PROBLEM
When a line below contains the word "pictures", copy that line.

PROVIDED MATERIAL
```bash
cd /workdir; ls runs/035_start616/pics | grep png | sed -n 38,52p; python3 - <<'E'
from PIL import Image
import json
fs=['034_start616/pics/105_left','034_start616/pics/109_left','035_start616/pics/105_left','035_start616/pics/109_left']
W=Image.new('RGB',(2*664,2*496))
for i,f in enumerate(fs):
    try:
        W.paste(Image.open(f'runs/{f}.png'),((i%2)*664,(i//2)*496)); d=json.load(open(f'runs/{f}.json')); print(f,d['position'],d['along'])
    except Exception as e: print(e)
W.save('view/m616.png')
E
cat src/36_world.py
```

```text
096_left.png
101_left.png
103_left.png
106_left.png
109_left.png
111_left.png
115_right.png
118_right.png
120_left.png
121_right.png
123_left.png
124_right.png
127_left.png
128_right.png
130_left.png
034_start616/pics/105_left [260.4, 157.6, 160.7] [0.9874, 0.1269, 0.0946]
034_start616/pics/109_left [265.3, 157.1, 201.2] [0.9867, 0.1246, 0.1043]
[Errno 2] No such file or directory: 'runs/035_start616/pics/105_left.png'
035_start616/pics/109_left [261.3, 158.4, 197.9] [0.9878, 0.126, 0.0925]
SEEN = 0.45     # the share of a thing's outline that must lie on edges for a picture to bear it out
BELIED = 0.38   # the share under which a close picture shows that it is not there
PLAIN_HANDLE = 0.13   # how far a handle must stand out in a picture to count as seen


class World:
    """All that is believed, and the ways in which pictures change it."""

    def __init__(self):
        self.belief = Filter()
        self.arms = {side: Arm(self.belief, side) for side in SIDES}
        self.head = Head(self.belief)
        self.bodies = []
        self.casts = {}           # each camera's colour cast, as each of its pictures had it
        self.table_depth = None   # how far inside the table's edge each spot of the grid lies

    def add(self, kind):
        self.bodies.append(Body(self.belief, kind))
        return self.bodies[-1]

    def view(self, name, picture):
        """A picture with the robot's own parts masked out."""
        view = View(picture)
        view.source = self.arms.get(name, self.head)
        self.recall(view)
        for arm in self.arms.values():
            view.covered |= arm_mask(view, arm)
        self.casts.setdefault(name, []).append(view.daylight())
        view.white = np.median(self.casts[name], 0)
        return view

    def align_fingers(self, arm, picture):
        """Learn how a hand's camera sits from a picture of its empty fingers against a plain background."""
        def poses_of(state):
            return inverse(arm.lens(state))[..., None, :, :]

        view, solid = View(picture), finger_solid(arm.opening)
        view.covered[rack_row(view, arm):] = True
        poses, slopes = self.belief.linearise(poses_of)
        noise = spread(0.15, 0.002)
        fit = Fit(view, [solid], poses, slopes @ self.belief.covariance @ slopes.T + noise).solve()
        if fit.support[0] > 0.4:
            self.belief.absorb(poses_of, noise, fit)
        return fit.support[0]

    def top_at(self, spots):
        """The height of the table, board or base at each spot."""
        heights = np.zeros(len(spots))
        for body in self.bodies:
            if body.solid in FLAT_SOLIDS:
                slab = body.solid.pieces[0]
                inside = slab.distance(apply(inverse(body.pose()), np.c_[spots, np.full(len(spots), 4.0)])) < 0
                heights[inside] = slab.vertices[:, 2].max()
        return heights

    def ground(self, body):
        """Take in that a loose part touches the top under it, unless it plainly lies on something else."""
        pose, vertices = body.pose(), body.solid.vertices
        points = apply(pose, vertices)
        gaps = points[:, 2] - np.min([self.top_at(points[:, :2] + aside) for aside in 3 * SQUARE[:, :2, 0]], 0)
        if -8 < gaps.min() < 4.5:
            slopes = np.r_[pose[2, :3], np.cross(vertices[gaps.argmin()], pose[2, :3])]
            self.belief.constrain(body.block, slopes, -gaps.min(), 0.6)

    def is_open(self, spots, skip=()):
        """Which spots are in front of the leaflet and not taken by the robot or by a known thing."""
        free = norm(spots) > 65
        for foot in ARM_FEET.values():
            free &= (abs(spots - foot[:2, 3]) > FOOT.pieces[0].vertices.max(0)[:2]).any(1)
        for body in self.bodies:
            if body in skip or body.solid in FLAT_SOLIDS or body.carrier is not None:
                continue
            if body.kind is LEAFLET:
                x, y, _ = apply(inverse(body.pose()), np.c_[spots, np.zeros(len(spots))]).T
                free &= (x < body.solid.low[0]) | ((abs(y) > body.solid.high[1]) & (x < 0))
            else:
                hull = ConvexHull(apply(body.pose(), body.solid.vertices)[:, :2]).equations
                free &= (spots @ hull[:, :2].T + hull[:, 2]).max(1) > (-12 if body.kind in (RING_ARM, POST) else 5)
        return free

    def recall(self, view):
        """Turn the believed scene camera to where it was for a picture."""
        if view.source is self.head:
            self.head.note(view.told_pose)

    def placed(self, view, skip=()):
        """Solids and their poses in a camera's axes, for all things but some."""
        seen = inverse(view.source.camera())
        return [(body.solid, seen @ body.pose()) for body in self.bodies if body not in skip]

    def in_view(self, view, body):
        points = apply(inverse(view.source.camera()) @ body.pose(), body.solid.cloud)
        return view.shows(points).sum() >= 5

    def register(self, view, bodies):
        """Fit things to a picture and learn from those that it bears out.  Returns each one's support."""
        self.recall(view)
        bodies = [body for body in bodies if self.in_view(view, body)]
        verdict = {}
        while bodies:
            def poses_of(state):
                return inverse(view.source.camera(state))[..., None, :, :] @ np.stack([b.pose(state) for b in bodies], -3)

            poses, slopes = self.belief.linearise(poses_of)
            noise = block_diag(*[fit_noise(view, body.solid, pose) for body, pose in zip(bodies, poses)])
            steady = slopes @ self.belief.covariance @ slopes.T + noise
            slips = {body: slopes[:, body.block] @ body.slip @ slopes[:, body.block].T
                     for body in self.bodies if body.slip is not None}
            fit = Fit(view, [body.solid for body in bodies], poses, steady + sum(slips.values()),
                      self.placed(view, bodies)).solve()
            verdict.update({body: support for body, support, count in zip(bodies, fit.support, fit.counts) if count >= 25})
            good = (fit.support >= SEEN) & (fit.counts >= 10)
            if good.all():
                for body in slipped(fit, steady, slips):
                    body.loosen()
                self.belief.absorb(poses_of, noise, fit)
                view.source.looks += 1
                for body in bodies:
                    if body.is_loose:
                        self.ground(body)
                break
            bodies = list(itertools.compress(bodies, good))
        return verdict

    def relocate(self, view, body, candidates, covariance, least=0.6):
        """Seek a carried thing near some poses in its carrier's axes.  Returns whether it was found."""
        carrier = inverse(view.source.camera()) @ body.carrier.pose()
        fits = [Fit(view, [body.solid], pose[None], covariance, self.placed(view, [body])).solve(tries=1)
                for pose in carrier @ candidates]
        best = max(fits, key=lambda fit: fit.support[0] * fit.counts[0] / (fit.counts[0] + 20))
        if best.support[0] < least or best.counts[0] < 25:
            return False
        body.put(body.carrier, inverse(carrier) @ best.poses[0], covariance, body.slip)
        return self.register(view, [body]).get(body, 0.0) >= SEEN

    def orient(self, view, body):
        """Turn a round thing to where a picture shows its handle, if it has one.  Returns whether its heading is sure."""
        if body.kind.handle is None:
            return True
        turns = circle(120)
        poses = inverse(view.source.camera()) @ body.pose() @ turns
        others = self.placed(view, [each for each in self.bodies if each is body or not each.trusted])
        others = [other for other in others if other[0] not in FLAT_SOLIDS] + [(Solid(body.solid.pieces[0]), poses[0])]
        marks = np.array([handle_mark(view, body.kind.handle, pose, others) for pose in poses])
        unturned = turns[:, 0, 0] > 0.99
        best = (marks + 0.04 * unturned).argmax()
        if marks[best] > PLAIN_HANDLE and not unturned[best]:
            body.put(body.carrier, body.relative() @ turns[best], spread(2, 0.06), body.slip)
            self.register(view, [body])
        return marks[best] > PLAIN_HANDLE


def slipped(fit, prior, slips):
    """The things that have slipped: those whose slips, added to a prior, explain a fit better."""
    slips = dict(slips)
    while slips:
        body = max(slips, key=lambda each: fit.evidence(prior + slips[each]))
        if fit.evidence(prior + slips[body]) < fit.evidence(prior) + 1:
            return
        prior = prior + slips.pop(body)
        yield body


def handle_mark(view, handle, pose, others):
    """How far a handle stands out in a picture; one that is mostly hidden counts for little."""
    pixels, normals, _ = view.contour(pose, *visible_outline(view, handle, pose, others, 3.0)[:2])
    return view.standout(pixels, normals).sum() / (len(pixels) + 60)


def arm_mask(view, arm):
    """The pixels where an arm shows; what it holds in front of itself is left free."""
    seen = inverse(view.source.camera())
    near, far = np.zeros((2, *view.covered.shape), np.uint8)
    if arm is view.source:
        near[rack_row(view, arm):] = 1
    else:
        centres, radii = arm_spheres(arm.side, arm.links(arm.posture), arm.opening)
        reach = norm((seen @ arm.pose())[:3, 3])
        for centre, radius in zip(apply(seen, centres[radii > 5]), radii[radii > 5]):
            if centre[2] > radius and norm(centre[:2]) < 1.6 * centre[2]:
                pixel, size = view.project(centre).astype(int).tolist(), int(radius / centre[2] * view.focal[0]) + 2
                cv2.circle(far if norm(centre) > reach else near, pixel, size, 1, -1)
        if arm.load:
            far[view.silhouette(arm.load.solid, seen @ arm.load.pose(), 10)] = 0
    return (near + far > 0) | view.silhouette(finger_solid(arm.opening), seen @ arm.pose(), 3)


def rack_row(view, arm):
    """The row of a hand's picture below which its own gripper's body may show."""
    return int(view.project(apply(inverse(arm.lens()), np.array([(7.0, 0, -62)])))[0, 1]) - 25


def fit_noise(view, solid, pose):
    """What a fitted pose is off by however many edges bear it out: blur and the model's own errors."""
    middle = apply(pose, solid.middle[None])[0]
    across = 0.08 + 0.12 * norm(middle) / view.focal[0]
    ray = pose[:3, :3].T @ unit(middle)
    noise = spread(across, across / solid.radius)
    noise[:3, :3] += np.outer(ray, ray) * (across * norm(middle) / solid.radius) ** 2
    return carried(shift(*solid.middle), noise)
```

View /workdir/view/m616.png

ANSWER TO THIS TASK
    """All that is believed, and the ways in which pictures change it."""
        self.casts = {}           # each camera's colour cast, as each of its pictures had it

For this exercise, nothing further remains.